An African money-transfer firm with big ambitions
Friday, October 16, 2015
WHEN Abdirashid Duale, the chief executive of Dahabshiil, Africa’s largest money-transfer business, visits Hargeisa, the capital of Somaliland, a breakaway province of Somalia, he cannot walk down the street easily. It is not that his security is under threat. It is that with every step, another businessman stops to greet him. Strolling from the new offices of Dahabshiil’s bank to the headquarters of its money-transfer operation, a distance of perhaps a couple of hundred metres, takes the best part of half an hour.
On arrival, it becomes clear why. In Hargeisa, Dahabshiil, which means “gold smelter” in Somali, is the local economy’s nerve centre. In its money-transfer hub, huge amounts trade over the counter; at one point, your correspondent is handed $200,000 in cash to hold.
In its new bank, every floor is air-conditioned—this in a state where electricity is generated by diesel and costs roughly ten times what it does in the West. Every street trader proudly displays his Dahab account number—the mobile-money arm of the firm’s telecoms network. At least half of Somaliland’s annual income flows through the firm, reckons Mr Duale.
Out of this bustling business, Mr Duale’s family have built an operation that operates throughout Somalia, and well beyond. Dahabshiil’s money-transfer business now stretches across 126 countries; as well as the one in Hargeisa, the firm has offices in Dubai, Djibouti and London. It transfers money from places such as Rwanda and South Sudan.
The company can also count on the support of powerful politicians, including David Cameron, Britain’s prime minister—who spoke up for the firm when Barclays closed its bank account in 2013. Its success in moving money has helped to rebuild shattered parts of Somalia. It is now trying to become something bigger: a bank.
Dahabshiil was founded by Mr Duale’s father, who was a trader, importing goods into Somalia from Yemen. To acquire foreign currency, access to which was then strictly controlled by Somalia’s nationalised banking system, he turned to Somali migrant workers in the Gulf who needed to repatriate their earnings. Their money paid for imports in Yemen; in turn, out of his revenues from sales in Somalia, the senior Mr Duale was able to pay money to their relatives.
In the late 1980s, when Siad Barre, Somalia’s military dictator, began bombing Hargeisa, the business, like the city, was all but destroyed. “We lost everything. We went back to a nomadic way of life,” says the junior Mr Duale. The family ended up in a refugee camp in Ethiopia. But adversity provided an opportunity. Stuck in camps, penniless refugees needed a way to get help from relatives abroad. And so business restarted.
After 1991, when the fighting died down, Dahabshiil began expanding back into Somalia. The business was crude—transactions were communicated with high-frequency radio sets and the firm relied entirely on its staff’s knowledge to ensure money reached the right people. But it quickly expanded. Satellite links were added, then mobile phones took off.

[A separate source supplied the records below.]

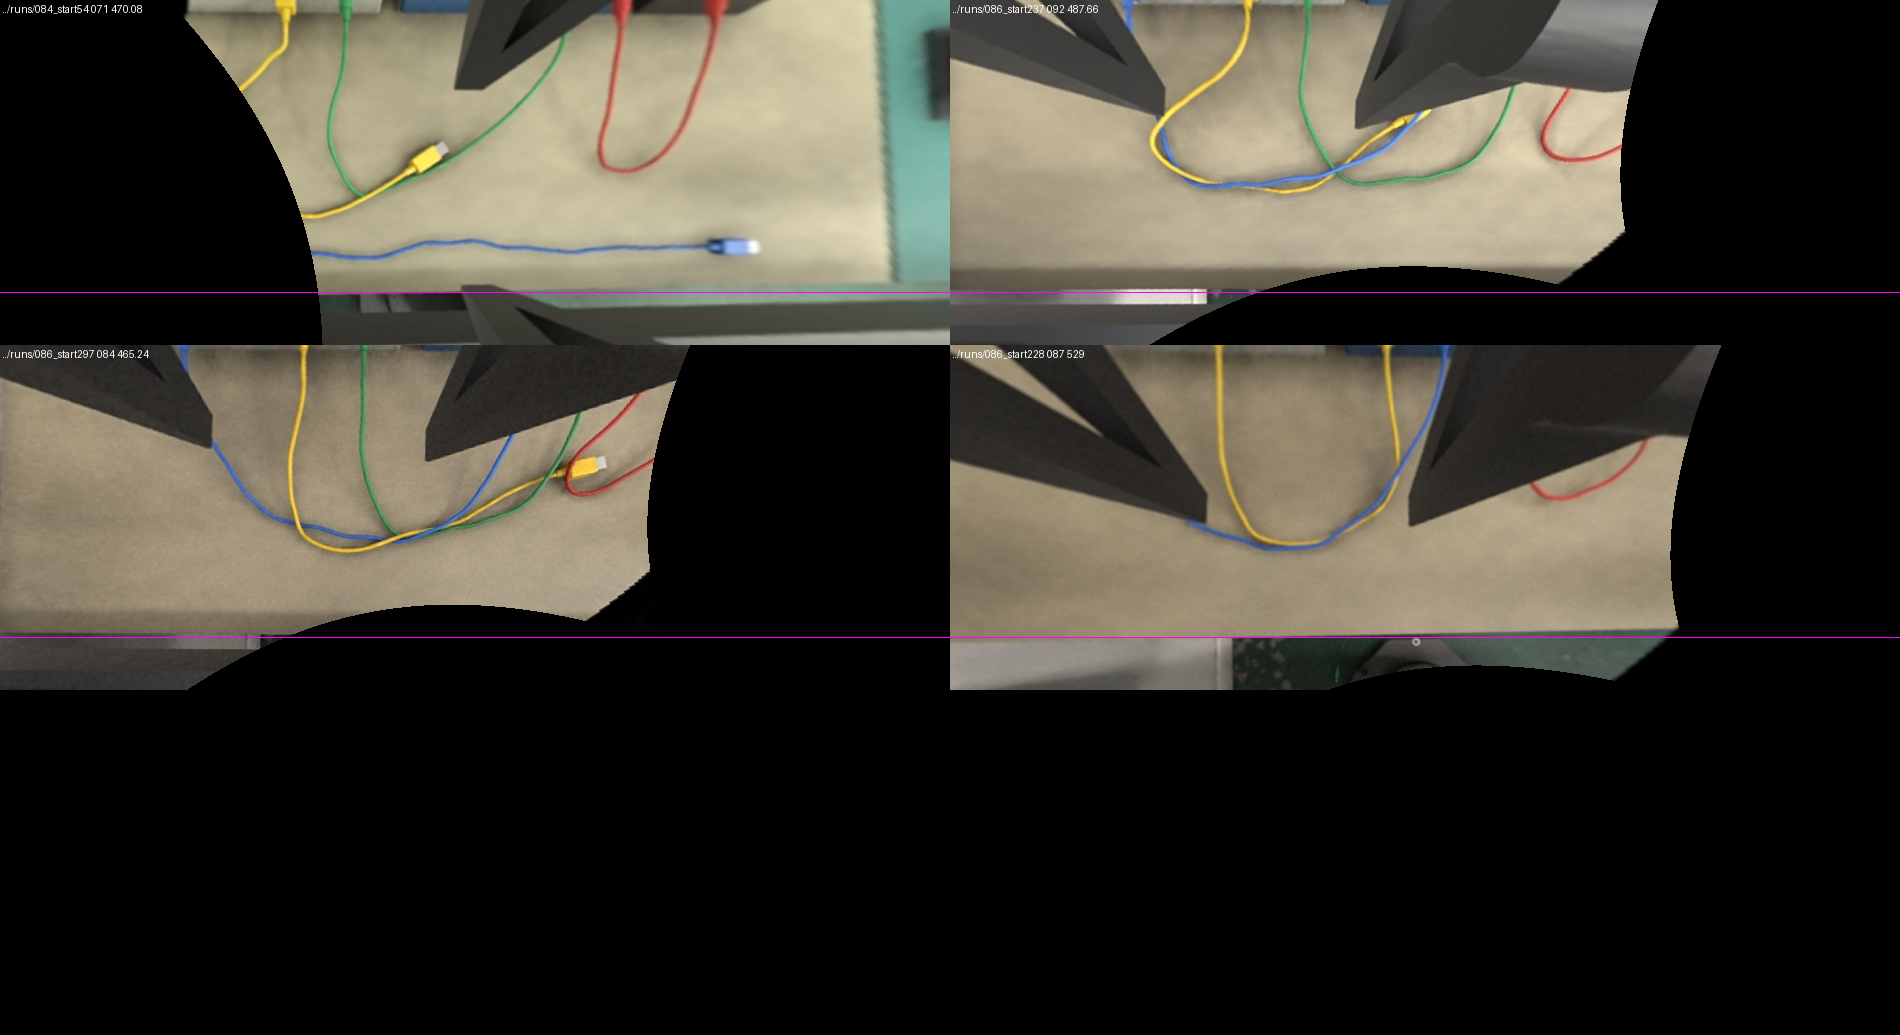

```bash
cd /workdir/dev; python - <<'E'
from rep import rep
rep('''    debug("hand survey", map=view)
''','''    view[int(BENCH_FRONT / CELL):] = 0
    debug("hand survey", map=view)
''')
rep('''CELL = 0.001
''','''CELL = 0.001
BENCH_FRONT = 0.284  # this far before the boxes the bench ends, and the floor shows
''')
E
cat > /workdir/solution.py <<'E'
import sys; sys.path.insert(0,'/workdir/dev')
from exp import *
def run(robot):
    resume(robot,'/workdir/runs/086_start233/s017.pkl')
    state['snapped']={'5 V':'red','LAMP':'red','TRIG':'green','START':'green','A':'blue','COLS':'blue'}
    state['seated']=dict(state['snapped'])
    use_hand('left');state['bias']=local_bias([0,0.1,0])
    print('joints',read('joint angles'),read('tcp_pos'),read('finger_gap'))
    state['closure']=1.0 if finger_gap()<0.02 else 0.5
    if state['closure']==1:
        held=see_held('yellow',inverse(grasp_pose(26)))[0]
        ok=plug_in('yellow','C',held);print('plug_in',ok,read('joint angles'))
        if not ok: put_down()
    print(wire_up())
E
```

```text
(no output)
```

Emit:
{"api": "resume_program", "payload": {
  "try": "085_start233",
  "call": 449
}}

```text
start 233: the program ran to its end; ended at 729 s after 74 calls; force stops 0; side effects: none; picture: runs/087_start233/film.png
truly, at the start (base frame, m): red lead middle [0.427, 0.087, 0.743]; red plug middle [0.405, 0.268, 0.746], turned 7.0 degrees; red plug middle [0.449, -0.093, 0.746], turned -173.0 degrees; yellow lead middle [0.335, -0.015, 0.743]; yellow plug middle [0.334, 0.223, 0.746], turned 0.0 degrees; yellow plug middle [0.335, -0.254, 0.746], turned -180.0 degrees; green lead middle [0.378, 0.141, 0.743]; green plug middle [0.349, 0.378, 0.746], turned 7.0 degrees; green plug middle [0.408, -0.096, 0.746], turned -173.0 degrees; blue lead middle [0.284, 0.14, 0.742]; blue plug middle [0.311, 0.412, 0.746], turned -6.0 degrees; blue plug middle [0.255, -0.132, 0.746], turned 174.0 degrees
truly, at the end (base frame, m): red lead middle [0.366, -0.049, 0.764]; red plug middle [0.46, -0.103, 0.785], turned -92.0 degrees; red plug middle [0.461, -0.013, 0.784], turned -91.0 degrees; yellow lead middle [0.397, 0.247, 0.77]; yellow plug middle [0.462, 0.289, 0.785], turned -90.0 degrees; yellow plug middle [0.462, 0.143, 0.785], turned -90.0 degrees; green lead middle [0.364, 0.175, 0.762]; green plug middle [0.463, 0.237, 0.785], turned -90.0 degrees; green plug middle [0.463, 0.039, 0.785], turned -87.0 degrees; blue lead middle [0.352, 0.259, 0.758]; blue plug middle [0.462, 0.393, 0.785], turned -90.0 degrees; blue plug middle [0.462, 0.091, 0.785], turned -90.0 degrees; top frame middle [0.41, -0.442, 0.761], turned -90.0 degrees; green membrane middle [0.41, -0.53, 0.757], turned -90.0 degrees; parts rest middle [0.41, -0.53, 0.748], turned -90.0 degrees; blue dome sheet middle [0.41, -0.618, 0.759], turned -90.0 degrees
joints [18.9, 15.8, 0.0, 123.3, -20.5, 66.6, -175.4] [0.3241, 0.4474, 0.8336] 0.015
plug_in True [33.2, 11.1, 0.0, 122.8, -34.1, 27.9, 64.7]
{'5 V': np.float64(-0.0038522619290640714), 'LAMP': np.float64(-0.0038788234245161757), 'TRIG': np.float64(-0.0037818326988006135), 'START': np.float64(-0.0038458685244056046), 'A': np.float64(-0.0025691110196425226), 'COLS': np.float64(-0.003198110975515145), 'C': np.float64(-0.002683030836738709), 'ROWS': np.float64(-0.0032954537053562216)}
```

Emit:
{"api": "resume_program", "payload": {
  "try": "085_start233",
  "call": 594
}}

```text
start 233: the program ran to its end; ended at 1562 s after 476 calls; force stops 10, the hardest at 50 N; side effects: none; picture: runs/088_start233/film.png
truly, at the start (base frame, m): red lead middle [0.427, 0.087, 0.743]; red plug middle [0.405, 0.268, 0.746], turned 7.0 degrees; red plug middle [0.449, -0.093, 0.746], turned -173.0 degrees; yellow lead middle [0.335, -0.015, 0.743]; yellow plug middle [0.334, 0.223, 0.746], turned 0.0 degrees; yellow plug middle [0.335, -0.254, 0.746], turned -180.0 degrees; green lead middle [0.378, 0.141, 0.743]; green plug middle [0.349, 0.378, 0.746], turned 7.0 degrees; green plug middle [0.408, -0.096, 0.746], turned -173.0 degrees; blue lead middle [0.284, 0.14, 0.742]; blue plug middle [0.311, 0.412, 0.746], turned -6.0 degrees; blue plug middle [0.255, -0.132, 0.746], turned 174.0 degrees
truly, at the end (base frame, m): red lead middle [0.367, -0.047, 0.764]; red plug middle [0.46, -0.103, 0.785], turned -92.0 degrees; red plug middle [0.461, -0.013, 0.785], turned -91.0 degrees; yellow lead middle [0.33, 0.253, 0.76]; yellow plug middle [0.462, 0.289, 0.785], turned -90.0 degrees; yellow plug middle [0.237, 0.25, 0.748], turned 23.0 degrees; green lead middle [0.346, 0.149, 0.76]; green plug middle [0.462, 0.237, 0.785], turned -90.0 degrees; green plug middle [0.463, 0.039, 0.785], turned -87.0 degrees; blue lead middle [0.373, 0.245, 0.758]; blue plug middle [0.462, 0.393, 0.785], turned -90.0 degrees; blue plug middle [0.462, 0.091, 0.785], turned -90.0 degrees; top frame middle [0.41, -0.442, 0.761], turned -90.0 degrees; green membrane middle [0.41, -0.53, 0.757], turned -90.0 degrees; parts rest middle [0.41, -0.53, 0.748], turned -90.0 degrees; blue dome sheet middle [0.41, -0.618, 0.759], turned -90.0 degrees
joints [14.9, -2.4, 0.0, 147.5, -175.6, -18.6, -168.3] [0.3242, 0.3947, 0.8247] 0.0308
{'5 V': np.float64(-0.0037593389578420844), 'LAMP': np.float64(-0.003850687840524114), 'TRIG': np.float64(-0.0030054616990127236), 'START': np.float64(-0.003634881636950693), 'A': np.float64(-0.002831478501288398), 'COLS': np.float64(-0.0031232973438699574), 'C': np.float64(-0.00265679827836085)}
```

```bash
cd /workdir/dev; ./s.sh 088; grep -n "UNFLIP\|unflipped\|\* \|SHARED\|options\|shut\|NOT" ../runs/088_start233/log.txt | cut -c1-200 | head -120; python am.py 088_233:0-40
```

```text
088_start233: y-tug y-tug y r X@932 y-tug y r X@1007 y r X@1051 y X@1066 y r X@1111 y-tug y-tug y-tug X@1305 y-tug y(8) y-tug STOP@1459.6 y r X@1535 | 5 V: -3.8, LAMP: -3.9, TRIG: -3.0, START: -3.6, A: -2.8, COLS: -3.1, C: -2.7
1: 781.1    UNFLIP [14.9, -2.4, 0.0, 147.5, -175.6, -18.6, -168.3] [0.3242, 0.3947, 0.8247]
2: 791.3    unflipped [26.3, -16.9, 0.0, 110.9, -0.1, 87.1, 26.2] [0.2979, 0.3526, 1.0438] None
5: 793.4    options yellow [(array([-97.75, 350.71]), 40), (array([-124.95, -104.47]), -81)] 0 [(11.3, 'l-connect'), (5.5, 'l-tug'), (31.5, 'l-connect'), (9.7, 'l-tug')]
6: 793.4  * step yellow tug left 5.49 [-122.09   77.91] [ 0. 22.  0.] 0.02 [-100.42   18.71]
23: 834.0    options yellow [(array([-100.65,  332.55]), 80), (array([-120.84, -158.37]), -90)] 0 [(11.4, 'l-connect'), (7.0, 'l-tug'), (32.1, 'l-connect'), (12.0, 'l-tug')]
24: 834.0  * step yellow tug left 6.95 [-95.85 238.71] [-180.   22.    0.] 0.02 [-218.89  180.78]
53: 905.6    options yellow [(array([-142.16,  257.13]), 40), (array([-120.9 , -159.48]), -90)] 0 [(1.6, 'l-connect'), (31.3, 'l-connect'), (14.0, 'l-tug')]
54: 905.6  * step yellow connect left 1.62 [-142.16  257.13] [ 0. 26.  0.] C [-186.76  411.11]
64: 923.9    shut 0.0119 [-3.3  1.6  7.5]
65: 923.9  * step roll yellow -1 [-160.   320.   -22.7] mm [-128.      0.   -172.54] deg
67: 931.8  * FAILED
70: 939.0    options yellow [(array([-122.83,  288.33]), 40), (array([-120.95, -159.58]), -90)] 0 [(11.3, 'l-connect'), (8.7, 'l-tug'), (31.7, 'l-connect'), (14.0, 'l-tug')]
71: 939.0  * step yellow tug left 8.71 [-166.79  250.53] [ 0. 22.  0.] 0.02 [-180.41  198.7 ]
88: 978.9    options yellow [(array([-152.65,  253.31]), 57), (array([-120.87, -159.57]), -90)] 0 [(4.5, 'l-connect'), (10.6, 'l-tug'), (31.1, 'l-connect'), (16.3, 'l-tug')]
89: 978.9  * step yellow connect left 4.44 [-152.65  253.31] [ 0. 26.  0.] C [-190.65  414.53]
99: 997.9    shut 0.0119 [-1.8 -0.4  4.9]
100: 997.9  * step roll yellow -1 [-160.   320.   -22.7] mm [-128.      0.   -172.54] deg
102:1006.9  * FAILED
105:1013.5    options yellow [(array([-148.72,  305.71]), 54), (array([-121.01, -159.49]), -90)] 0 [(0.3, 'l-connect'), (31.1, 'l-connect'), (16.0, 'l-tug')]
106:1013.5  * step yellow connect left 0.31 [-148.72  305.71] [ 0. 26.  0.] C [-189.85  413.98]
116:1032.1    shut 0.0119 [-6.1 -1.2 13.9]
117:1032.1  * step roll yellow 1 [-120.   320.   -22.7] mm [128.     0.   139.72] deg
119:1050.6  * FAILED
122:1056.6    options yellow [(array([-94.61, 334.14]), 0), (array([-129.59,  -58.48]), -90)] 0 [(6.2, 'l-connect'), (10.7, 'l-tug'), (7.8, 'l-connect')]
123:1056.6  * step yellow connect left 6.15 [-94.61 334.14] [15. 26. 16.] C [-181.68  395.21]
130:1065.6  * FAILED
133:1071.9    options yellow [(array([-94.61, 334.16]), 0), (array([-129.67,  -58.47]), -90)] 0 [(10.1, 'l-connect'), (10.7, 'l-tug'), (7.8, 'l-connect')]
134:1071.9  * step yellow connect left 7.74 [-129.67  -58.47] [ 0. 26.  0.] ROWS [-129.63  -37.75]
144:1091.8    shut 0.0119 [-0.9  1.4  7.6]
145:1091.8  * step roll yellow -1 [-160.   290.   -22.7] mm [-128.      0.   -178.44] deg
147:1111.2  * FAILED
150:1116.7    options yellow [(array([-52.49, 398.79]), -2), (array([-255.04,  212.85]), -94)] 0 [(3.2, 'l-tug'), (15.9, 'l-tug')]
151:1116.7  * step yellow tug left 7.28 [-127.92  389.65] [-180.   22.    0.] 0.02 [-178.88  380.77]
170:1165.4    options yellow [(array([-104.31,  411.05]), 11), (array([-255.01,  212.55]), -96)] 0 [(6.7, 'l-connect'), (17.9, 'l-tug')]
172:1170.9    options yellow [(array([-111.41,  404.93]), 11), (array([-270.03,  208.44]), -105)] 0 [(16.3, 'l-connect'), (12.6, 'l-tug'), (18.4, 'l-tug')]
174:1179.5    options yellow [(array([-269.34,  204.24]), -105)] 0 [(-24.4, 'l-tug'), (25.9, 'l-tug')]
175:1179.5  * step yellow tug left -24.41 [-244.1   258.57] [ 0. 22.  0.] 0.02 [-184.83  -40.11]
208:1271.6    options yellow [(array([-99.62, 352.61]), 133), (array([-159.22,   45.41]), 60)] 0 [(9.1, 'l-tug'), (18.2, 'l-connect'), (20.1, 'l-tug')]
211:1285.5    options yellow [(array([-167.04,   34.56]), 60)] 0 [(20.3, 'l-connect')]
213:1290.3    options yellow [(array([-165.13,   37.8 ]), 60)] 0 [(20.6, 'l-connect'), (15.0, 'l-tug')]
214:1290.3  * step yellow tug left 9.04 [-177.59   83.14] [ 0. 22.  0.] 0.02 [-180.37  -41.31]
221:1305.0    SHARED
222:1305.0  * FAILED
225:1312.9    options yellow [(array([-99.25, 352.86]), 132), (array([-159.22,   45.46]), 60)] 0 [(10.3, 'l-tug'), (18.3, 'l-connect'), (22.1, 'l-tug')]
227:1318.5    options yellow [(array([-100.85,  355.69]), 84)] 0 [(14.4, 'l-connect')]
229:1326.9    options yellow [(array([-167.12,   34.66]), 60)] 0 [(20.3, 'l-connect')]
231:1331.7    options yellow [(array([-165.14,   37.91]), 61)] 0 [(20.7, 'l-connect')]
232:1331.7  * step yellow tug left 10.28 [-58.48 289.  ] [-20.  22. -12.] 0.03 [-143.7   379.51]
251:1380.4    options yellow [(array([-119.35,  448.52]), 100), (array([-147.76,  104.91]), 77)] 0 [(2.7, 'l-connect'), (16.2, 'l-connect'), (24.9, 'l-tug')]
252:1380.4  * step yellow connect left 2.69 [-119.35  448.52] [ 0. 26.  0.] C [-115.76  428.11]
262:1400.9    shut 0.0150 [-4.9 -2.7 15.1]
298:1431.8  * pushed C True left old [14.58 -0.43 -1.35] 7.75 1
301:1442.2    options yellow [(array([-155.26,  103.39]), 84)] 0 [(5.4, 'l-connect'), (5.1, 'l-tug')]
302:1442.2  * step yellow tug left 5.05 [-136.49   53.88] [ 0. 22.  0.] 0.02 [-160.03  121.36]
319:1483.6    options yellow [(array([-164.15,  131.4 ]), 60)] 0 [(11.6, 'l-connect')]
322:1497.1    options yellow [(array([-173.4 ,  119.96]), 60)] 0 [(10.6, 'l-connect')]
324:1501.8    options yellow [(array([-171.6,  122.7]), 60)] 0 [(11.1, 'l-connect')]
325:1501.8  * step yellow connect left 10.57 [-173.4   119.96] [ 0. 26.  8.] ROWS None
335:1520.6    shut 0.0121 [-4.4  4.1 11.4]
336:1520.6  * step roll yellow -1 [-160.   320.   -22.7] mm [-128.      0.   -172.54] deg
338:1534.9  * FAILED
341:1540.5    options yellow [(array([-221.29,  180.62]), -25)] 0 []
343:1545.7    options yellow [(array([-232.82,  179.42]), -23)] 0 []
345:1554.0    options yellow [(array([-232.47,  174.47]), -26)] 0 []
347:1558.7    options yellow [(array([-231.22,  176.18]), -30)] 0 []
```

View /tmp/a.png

Now, it is possible for someone in London to send money to a relative in Somalia with just a name and a mobile-phone number.
At one point this informality could have killed the business. After the September 11th attacks in New York, regulators in Western countries began to worry about how money-transfer systems were spiriting vast sums around the world anonymously—including to terrorists. Strict new rules about identifying senders and recipients were drawn up. Firms operating in Somalia, a lawless country, were particularly threatened. But instead of failing, Dahabshiil found a way to comply with the rules.
Since most Somalis do not own passports (which are in any case far from secure as proofs of identity), Dahabshiil relies on the strength of the clan network. In a country where men can recite their ancestors’ names back fifteen generations, references are an effective way to prove that new customers are who they say they are. After that, their biometric information and fingerprints are stored in a Dahabshiil database, so that later transactions can be verified. Many financial transactions are filmed, in case records are needed later.
This system has fended off bureaucrats determined to believe the worst about the firm and about Somalia, says Mr Duale. But it has not completely warded off controversy. Barclays closed Dahabshiil’s London account in 2013 largely because of worries about its reputation. The British bank did not want to risk being associated with car bombs and warfare in Somalia. After an outcry, and a court case, the two firms reached a settlement—but Barclays did not reopen the account. Mr Duale is now coy about how the firm banks in the West, refusing to reveal the identity of his partners.
Still, he is delighted by his growing empire. Standing on the roof of the bank’s offices, he explains how he wants to build a new Canary Wharf (London’s financial district) in Hargeisa. Inside, staff talk through new ventures: in microfinance, Islamic finance and real-estate lending.
Zakaria Hussein Ali, the local chief operations officer, explains in a broad London accent how Dahabshiil is like an 18th-century European family bank—relying on trust and careful management to get by. He says he hopes that by the end of the century, Dahabshiil will be as big as HSBC or Citigroup is now. Such grandiose ambitions show how far it has already come.